Links: Asimov's Science Fiction / How to Order / Pub Info / Table of Contents /

The March/April issue of Asimov's Science Fiction is the 40th Anniversary Issue and has stories by Damien Broderick, Will McIntosh, Bill Johnson & Gregory Frost, Alan Smale, Ian R. Macleod, Suzanne Palmer, Sarah Pinsker, Dale Bailey, Rich Larson, Andrea M. Pawley, Ian Creasey, Gregory Norman Bossert, and Terry Bisson, along with the usual poetry and columns.

The March/April issue of Asimov's Science Fiction is the 40th Anniversary Issue and it's a good one!

The fiction begins with "" by Will McIntosh. -+- Daniel signs up with an on-line relationship service and hooks up with Winnie who seems his ideal mate. They have some on-line meetings but when Daniel wants to take it to the next level, he finds out that Winnie is a simulation. Things get pretty hellish for him from there in this great little story.

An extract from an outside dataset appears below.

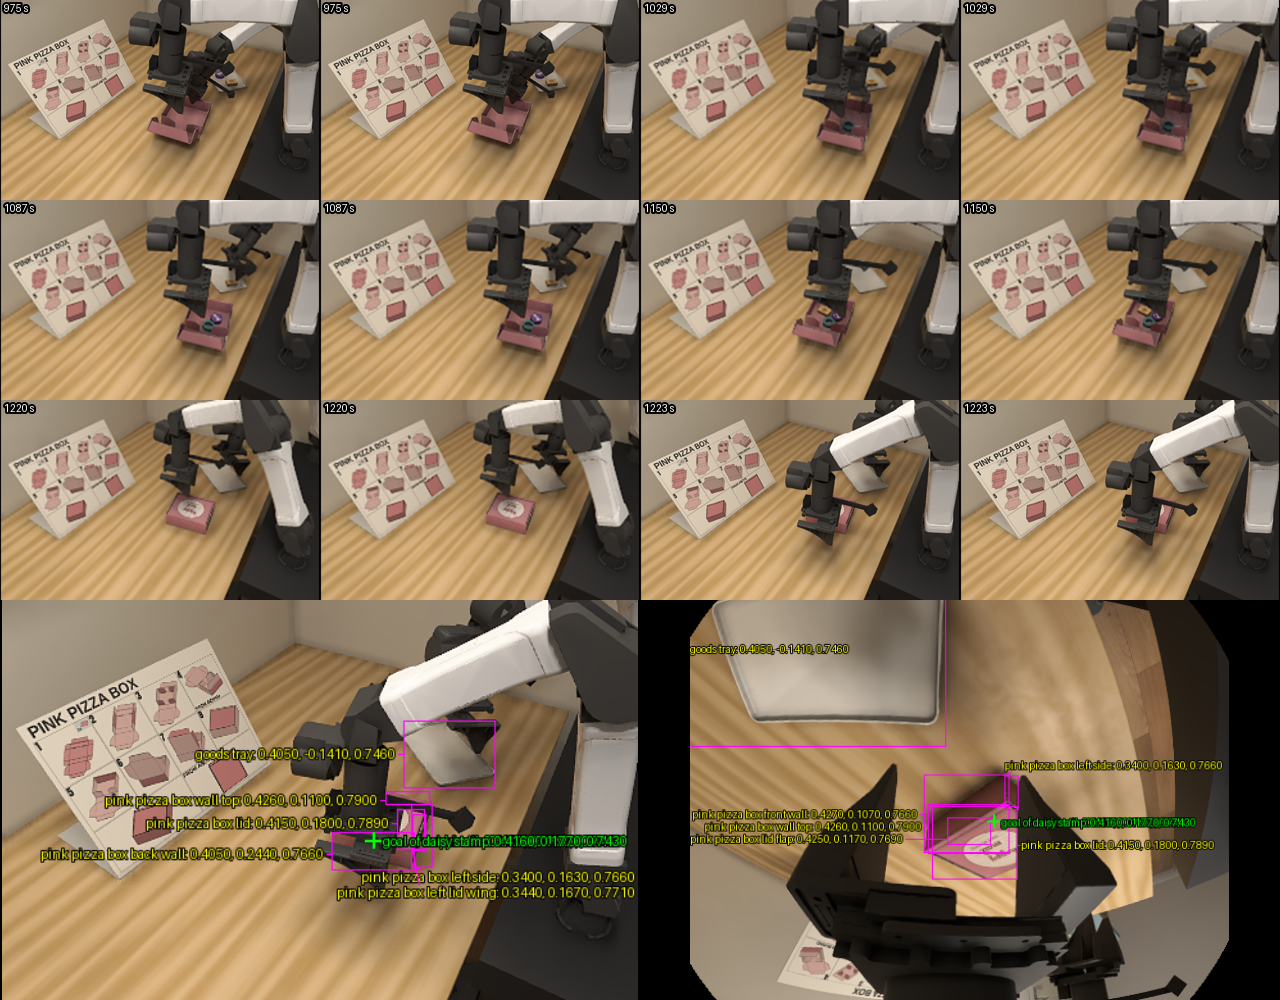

"Number Thirty-Nine Skink" by Suzanne Palmer -+- Kadey, our narrator, is actually a machine that can manufacture small animals and plants. Kadey is part of a team deployed to the planet Kelomne for "selective, sustainable enhancement of the lifesphere". The human part of the team, Mike, has died, but Kadey has continued the mission. This gets to be a bit difficult but things get better at the end. Nice look at an artificial intelligence.

"Three Can Keep a Secret" by Bill Johnson & Gregory Frost -+- I'm not really sure of the real name of out narrator as he has adopted the persona of a magician called Prospero the Great. He also has an enhancement made from the mind of his Uncle Leroy. This is all to enable him to pull off the assassination he has been hired to do. But there are a lot of great twists and turns along the way in this delightful tale. Hope Johnson & Frost give us another story with this guy.

"The Ones Who Know Where They Are Going" by Sarah Pinkser -+- In this brief tale, a child has to be kept in a cellar or the city will crumble. She wants to break out and starts out to do so. Interestingly told, bittersweet tale.

"Invasion of the Saucer-Men" by Dale Bailey -+- One of a series of tales Bailey is writing using cheesy old science fiction flicks, but doing something serious with them. This one is a take on the old "teenagers save Earth from aliens" cliche. A good twist on the idea

"Kitty Hawk" by Alan Smale -+- In this alternate history, Wilbur Wright has died in an accident before the famous first flight at Kitty Hawk. Orville's sister, Katherine, winds up taking his place and this has a profound effect on history. Well-told, but the scope of the changes strains credulity a bit.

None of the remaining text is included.